Parlant de Marlène, sa
participation au chant choral relate un dialogue qu’elle entretient avec Docteure
Cazenave, la psychiatre qui l’accompagne dans le processus de guérison d’un viol
dont elle a été victime, tout en lui permettant de mettre en perspective les
événements marquants précédents et suivants ce drame. La démarche de la thérapeute
n’a pas toujours l’heur de plaire à Marlène, mais elle adhère petit à petit à
ce protocole et à l’éclairage périphérique que la thérapie jette sur l’importance
relative de certains détails de sa vie que Docteure Cazenave résume ainsi :
« Les émotions fortes sont épuisantes. Elles nous mûrissent, nous
aguerrissent, nous ouvrent tout grands les yeux. Elles nous secouent tant qu’elles
changent en permanence notre vision du monde. » (140)
Malgré tout, c’est l’absence de son
frère et leur connivence que Marlène regrette le plus. Ce vide est encore plus intense
pour Dérrick qui a choisi une vie de nomade au loin sans que ses parents le sachent.
Sa participation à la narration du roman est toujours sous la forme des pages d’un
journal intime – avec date, nom de lieu, événement(s), rencontre(s), etc. – qu’il
adresse à sa complice de sœur. Le jeune homme nous fait voyager en Amérique du
Sud et rencontrer diverses gens qui l’accompagneront ou qu’il accompagnera dans
des endroits qu’il découvre. Bien qu’il ait plusieurs amitiés éphémères, il ne
parvient pas à trouver l’âme sœur, probablement parce que ce rôle est occupé par
Marlène. Quand Dérrick rencontre Rafaël, lors d’un événement aussi fortuit que
malheureux, le coup de foudre est aussi évident que la trahison à sa fidélité à
l’endroit de sa sœur.
Revenons à cette dernière, à l’époque
où elle fréquenta Rifqi dont elle eut un enfant. Ils se sont rencontrés dans un
contexte professionnel, elle photographe, lui agent d’immeuble ayant recours à
ses services. Il y a une très grande liberté et une vérité assumée dans leur relation.
Ainsi, Marlène connaît l'état matrimonial de Rifqi, sachant que Tarini, son
épouse, acceptera l’enfant qu’il lui a fait et l’accueillera comme si c’était
le sien.
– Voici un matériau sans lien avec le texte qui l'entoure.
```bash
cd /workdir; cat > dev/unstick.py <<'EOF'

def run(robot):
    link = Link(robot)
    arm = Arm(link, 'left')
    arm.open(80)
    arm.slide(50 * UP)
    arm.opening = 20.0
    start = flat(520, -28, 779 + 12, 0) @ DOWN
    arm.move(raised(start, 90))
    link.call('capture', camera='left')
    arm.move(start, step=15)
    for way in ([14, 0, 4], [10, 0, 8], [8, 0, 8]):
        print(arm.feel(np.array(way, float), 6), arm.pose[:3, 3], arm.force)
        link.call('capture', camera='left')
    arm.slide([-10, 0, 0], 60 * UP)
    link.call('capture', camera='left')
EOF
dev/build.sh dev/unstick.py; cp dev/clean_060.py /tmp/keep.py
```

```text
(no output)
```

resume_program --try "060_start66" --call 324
C’est d’ailleurs à Singapour, ville d’origine de Rifqi et des siens, que
Marlène terminera sa grossesse et accouchera.
Lorsqu’elle rentre chez ses parents
avec compagnon et enfant, elle est accueillie à bras ouverts à un moment
charnière pour les siens comme pour elle-même. Zahra, le poupon, devient le
centre d’attraction de la cellule familiale. Cela permet à Marlène de joindre
un groupe d’amies avec lesquelles elle a étudié la photo et qui se sont
regroupées en une coopérative de création artistique. Auprès d’elles, elle prépare
une exposition des nombreuses photos qu’elle a prises aussi bien à Vancouver
que lors de ses voyages, notamment à Singapour, et de ses observations de la
décadence de l’environnement. Un jour que son père Raymond la visite à l’atelier,
il lui conseille de toujours barrer la porte d’entrée de l’édifice où elle travaille,
la faune hétéroclite du quartier ne lui inspirant pas confiance.
Les engagements de Marlène, ceux
de sa mère ou de son père nous guident vers une chute improbable accentuée par le
retour de Dérrick avec ce compagnon de vie tant espéré et, bien évidemment, le
terrible événement qui bouleverse la vie de Marlène et des siens.
Simone Chaput réussit à créer un univers complexe grâce à des personnages aux caractères fortement typés et aux interactions qu’ils favorisent dans un univers complexe. Si, d’entrée de jeu, il faut s’approprier la grille narrative de l’autrice en faisant confiance à l’élan initial, nous n’en sommes pas moins récompensés par une aventure littéraire originale qui nous sort des trames classiques. C’est là, à mon avis, une expérience qui mérite qu’on saisisse.